The field of saltmarsh ecology, and many of the foundational concepts in ecosystem ecology, were created at UGAMI by scientists such as Eugene Odum and John Teal. Today, UGAMI is still at the forefront of coastal and estuarine research.

The flagship research project at UGAMI is the Georgia Coastal Ecosystems-Long-Term Ecological Research Program (GCE LTER). The GCE LTER is part of the National Science Foundation's Long Term Ecological Research Network, which consists of 28 research sites around North America and Antarctica. The GCE LTER was established by the National Science Foundation in 2000, and is the largest ecological research project on the Southeast Coast. The Georgia coast will experience many changes in the coming decades because of sea level rise, climate change, and human modification. GCE LTER is studying the estuary ecosystem to learn how it responds to these perturbations, and to better predict future changes to the coast.

UGAMI is used for both long-term and short-term research projects, conducted by scientists from many institutions. The field research conducted at UGAMI results in the publication of approximately 50 peer-reviewed scientific papers each year.

Long-term researchers generally maintain semi-permanent housing, offices, and laboratories, and have students and technicians stationed at the Marine Institute for months at a time. Short-term researchers generally stay in the Marine Institute's apartments and dormitory, and use the visitor labs. Although most of the visiting scientists come from the U.S., UGAMI also hosts international researchers.

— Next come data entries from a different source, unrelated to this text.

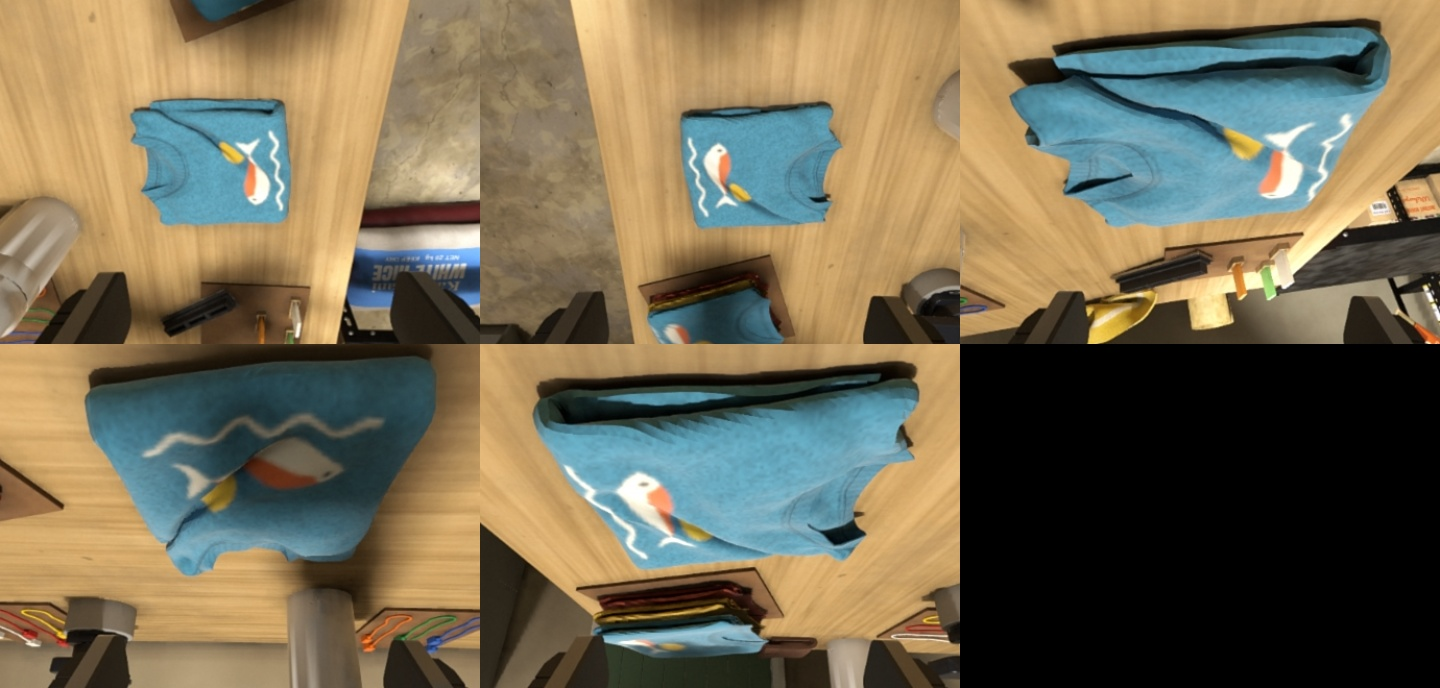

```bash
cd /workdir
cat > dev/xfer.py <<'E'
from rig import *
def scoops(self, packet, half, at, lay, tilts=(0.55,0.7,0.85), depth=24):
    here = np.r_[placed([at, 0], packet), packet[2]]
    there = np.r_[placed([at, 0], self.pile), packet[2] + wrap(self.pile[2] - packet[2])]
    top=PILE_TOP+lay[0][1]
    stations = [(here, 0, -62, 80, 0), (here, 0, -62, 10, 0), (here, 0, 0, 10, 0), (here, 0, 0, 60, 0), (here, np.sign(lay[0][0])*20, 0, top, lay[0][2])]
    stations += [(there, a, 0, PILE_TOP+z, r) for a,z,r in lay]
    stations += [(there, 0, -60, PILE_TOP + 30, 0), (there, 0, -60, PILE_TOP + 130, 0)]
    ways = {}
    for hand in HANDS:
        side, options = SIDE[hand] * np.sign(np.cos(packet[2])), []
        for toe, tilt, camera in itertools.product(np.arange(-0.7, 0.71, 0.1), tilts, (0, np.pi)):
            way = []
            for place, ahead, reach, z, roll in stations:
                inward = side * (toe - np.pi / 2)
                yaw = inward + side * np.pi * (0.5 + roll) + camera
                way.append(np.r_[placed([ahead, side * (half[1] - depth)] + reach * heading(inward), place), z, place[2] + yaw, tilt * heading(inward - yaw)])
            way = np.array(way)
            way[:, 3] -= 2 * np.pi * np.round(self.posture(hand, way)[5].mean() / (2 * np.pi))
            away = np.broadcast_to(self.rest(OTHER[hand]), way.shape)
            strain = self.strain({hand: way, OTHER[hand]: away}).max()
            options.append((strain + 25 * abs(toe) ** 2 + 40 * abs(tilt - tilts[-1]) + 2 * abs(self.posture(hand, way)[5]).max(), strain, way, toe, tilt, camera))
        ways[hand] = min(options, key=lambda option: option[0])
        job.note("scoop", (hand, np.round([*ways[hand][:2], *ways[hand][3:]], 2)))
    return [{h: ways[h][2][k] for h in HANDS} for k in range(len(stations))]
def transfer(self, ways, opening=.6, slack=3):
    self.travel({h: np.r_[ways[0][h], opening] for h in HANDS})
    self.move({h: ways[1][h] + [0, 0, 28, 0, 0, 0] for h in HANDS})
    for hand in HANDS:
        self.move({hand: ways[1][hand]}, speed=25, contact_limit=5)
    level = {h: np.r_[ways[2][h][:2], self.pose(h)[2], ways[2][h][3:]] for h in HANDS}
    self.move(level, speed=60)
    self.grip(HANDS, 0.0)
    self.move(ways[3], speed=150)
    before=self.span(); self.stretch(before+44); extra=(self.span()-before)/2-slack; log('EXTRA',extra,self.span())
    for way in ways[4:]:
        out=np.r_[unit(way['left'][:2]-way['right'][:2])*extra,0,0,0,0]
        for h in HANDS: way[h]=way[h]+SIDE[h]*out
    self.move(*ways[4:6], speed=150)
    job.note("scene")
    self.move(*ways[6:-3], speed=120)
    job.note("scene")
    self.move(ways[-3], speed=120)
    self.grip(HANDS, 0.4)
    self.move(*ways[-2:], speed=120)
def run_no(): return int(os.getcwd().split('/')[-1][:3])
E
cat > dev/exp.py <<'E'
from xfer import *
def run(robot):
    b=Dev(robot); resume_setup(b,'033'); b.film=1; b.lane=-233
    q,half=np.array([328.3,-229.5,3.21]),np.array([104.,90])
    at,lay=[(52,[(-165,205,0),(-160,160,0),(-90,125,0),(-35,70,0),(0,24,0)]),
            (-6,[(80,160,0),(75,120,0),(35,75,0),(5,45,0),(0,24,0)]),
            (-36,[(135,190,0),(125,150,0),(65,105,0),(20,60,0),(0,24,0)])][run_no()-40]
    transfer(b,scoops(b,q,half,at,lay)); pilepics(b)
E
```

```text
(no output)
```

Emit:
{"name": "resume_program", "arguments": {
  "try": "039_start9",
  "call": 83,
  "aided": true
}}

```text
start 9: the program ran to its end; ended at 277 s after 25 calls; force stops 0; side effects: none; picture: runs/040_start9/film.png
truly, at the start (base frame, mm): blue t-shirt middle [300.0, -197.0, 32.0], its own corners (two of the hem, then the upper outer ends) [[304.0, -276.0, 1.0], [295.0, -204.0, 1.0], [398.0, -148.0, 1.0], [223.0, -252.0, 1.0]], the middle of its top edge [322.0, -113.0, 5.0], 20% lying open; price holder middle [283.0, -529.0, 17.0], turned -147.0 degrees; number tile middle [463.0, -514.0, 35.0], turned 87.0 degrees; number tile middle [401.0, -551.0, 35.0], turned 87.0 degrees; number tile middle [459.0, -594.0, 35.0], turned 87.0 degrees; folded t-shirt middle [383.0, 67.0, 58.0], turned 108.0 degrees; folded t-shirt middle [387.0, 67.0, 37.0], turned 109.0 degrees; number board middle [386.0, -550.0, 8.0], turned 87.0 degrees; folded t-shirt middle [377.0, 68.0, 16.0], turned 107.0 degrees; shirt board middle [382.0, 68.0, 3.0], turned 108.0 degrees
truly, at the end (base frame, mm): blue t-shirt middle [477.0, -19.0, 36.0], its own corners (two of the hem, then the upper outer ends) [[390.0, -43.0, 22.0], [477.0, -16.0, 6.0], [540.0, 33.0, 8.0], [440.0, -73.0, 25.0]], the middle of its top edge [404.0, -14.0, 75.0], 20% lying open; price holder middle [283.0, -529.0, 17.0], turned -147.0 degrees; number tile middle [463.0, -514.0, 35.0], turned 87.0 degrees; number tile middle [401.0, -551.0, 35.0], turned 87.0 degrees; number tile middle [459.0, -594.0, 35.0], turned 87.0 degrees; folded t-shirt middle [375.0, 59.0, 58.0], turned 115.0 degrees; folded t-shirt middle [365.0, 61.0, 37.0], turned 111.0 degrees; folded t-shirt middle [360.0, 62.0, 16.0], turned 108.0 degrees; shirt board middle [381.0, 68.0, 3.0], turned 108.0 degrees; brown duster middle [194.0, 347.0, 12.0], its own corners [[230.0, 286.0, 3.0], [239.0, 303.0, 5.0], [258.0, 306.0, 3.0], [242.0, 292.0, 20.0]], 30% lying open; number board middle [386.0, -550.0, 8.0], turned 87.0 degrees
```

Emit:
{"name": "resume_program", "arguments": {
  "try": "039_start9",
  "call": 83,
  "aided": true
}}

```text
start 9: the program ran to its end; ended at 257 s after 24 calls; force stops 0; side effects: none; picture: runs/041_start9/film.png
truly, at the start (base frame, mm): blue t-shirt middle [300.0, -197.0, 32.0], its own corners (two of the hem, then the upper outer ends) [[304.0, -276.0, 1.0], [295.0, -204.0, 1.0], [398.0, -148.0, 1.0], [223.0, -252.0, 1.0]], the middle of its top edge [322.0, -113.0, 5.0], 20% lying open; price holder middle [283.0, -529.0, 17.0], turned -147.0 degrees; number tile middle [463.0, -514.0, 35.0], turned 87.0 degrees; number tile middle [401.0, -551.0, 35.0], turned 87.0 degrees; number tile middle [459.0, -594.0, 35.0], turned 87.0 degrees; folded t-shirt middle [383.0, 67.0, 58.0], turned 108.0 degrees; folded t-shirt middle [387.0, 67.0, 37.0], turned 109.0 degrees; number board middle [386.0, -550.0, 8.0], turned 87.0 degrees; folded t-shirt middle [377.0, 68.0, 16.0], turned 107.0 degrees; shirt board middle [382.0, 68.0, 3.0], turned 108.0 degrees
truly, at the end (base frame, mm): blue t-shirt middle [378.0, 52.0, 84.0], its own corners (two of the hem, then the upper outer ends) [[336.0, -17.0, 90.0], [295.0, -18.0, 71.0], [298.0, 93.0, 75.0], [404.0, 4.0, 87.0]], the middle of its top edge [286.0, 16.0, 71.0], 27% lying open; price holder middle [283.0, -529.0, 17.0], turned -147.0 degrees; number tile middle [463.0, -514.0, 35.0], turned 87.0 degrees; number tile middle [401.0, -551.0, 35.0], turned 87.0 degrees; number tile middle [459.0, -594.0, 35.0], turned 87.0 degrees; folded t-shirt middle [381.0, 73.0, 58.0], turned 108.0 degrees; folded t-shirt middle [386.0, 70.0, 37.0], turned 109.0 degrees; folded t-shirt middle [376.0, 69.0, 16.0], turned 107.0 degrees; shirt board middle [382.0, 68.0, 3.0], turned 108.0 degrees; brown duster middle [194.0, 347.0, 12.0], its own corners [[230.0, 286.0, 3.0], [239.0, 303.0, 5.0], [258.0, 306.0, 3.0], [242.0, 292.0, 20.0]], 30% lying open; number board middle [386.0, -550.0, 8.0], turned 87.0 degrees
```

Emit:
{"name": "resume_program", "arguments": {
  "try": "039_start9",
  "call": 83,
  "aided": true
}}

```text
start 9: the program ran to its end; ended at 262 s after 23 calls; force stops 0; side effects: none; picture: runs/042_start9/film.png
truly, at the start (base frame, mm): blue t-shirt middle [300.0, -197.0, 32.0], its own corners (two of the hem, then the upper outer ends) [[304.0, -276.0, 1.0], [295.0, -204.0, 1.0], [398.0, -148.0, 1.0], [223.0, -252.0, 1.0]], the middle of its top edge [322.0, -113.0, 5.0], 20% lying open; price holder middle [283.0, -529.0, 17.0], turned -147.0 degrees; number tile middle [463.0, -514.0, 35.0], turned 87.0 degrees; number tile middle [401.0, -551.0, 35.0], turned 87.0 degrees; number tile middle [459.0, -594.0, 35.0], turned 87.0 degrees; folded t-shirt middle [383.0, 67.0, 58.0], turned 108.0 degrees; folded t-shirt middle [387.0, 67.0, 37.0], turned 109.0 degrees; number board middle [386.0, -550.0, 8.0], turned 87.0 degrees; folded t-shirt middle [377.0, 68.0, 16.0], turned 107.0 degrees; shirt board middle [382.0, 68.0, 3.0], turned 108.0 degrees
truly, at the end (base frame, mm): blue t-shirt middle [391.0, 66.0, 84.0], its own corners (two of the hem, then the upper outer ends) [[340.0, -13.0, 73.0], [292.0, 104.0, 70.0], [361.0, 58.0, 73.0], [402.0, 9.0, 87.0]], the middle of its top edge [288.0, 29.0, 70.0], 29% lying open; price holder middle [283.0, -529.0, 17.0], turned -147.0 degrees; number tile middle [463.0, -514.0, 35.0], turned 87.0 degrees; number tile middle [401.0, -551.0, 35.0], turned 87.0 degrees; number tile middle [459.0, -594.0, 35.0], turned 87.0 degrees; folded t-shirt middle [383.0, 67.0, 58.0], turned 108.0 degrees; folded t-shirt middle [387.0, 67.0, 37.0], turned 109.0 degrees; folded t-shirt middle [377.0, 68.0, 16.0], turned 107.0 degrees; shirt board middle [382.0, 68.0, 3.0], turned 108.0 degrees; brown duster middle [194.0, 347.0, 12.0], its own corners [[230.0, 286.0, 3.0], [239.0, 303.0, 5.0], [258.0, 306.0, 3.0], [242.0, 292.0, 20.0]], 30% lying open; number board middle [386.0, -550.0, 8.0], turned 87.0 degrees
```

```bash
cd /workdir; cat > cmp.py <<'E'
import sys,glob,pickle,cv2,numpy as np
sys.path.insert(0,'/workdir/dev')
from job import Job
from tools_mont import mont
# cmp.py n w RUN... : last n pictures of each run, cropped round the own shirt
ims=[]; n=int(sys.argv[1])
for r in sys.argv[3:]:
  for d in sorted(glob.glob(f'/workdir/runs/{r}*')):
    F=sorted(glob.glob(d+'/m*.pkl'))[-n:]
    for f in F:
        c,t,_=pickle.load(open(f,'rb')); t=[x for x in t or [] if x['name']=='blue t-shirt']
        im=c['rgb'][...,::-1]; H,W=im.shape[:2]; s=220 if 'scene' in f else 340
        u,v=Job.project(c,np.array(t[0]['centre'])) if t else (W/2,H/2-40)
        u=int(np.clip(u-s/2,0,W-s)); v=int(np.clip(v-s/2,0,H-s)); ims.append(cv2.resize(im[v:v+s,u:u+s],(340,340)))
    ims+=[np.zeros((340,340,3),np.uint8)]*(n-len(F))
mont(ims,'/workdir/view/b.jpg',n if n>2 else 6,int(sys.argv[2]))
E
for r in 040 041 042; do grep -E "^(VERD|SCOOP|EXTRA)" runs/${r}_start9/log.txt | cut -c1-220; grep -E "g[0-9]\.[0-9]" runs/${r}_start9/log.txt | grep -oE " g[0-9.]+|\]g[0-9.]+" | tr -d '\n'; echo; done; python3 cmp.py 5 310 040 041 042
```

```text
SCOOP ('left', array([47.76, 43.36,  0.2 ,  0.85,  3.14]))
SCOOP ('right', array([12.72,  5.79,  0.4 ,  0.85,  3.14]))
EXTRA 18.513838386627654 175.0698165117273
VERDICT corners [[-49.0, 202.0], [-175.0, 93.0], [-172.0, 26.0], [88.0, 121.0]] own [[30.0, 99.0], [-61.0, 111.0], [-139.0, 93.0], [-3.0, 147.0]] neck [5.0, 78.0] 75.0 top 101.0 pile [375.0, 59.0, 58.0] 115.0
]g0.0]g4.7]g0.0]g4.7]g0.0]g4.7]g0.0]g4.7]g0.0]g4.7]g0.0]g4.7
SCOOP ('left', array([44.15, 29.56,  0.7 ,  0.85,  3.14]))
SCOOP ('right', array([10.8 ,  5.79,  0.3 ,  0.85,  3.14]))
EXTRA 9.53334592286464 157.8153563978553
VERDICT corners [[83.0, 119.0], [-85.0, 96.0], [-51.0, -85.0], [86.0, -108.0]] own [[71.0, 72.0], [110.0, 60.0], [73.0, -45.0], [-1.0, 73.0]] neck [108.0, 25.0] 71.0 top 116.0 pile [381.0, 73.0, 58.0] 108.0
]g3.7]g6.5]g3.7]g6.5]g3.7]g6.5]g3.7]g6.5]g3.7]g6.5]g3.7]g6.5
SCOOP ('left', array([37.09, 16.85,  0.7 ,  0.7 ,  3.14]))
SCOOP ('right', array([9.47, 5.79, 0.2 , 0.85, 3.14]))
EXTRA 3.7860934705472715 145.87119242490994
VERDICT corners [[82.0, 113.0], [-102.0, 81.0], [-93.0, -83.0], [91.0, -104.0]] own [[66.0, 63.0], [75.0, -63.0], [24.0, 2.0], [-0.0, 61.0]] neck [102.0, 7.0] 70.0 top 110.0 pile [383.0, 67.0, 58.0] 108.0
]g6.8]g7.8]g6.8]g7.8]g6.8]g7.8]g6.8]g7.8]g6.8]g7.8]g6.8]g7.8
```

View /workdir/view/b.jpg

The greatest assets that UGAMI offers visiting scientists are:

- Access – UGAMI offers access to protected barrier island habitats, including some of the most expansive and relatively undisturbed salt marshes along the U.S. eastern seaboard.
- Data – Researchers can build on long-term monitoring data, together with the results from numerous directed studies.
- Community – UGAMI serves as a focal point that fosters connections among scholars from multiple institutions and fields of study.